Quattro Canti district

    The Quattro Canti or "four corners" is the traditional center of Palermo. On the southwest corner of Quattro Canti (entrance on Corso Vittorio Emanuele), San Giuseppe dei Teatini (Mon– Sat 7.30–11am & 6–8pm, Sun 8.30am–12.30pm & 6–8pm), begun in 1612, is the most harmonious of the city's Baroque churches. Outside, across Via Maqueda, is Piazza Pretoria, floodlit at night to highlight the nude figures of its great central fountain, a racy sixteenth-century Florentine design. The piazza also holds the restored Municipio, while towering above both square and fountain is the massive flank of Santa Caterina (daily 9.30am–1pm; April– Oct also afternoons), Sicilian Baroque at its most exuberant, every inch of the enormous interior covered in a wildly decorative, pustular relief-work.

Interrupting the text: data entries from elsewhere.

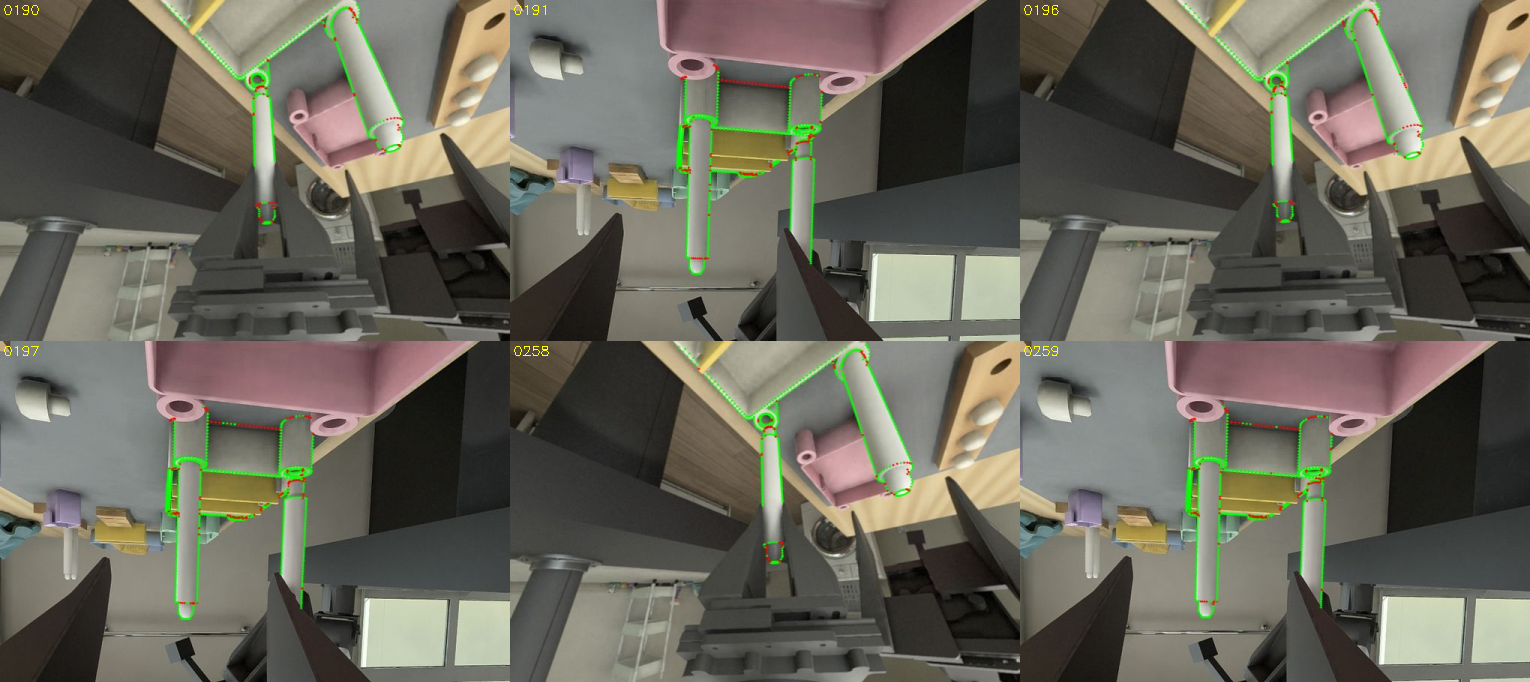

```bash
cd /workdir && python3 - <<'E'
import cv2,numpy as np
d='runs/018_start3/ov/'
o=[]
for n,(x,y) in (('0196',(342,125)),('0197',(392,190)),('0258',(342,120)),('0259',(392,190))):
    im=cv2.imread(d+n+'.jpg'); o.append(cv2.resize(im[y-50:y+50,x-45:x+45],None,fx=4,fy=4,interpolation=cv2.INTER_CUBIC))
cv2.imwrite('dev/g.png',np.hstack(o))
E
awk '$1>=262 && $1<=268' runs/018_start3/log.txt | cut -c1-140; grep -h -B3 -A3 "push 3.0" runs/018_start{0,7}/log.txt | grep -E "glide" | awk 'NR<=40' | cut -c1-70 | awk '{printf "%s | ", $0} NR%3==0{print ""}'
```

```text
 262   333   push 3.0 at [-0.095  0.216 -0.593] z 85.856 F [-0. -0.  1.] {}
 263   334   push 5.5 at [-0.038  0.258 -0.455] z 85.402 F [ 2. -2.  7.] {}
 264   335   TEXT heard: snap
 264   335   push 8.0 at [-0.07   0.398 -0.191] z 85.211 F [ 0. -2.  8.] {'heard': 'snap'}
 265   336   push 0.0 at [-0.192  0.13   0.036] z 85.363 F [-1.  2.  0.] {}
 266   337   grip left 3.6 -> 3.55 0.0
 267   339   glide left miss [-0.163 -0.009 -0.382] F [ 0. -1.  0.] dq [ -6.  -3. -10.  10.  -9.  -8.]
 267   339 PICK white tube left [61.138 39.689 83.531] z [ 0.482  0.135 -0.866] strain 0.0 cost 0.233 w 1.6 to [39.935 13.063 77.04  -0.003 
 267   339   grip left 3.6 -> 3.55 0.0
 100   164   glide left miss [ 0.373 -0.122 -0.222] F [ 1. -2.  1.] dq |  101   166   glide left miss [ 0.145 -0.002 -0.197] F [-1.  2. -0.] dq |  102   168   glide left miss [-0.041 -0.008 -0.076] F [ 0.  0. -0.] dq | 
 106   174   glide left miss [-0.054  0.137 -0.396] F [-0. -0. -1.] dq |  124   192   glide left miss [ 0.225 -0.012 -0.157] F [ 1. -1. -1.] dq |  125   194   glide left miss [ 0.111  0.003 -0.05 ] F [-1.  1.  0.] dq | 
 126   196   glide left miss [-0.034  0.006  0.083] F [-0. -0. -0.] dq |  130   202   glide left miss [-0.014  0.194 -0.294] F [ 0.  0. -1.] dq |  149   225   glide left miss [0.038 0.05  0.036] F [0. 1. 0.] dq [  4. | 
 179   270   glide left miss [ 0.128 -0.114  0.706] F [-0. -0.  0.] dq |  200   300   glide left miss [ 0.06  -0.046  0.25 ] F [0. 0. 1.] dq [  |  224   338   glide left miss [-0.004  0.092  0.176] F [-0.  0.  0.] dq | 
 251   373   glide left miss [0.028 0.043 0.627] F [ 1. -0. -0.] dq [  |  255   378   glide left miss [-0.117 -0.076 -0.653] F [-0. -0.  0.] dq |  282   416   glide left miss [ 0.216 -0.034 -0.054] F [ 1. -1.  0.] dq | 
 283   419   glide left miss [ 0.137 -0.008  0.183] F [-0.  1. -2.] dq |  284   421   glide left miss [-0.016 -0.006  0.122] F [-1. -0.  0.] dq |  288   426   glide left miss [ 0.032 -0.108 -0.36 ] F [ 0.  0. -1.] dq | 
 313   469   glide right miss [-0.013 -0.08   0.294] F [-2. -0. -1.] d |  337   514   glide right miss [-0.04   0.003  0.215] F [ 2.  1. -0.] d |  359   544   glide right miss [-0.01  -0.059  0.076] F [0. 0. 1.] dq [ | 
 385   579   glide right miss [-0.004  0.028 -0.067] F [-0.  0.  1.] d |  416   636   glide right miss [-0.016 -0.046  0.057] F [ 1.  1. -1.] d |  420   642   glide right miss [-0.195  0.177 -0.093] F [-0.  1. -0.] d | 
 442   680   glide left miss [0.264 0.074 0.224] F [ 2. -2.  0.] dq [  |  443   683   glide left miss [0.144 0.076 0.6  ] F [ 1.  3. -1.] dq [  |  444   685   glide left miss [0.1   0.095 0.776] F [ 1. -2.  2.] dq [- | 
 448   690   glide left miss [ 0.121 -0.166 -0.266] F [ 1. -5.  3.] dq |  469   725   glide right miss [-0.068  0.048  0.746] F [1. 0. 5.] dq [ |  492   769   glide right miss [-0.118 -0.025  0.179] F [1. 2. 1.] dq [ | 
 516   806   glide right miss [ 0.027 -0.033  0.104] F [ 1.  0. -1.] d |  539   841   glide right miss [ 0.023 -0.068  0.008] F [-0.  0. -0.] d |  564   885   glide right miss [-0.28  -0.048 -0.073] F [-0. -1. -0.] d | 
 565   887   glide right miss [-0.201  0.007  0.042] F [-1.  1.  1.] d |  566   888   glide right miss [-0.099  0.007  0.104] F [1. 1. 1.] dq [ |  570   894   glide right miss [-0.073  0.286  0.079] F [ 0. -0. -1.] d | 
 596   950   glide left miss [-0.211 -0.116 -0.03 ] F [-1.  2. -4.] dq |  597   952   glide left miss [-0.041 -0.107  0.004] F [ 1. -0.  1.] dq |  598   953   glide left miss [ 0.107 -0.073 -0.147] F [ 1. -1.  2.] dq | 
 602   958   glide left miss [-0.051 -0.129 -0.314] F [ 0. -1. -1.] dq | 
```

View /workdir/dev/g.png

    Piazza Bellini, just around the corner, is the site of two wildly contrasting churches. The little Saracenic red domes belong to San Cataldo, a perfectly proportioned twelfth-century Byzantine chapel flooded with light (daily 9.30am–1pm; summer also afternoons 3.30–6pm; €1). Never decorated, it retains a good mosaic floor. San Cataldo's understatement is more than offset by the splendid intricacy of the adjacent La Martorana (Mon– Sat 8am–1pm & winter 3.30–5pm, summer 3.30–7pm, Sun 8.30am–1pm; free) – one of the finest survivors of the medieval city. With a Norman foundation, the church received a Baroque going-over in 1588. Happily, the alterations don't detract from the power of the interior, entered through the slim twelfth-century campanile, which retains its ribbed arches and slender columns. A series of spectacular mosaics, animated twelfth-century Greek works, are laid on and around the columns supporting the main cupola. Two original mosaic panels have been set in frames on the walls just inside the entrance to the church: a kneeling George of Antioch (the church's founder) dedicating La Martorana to the Virgin, and King Roger being crowned by Christ.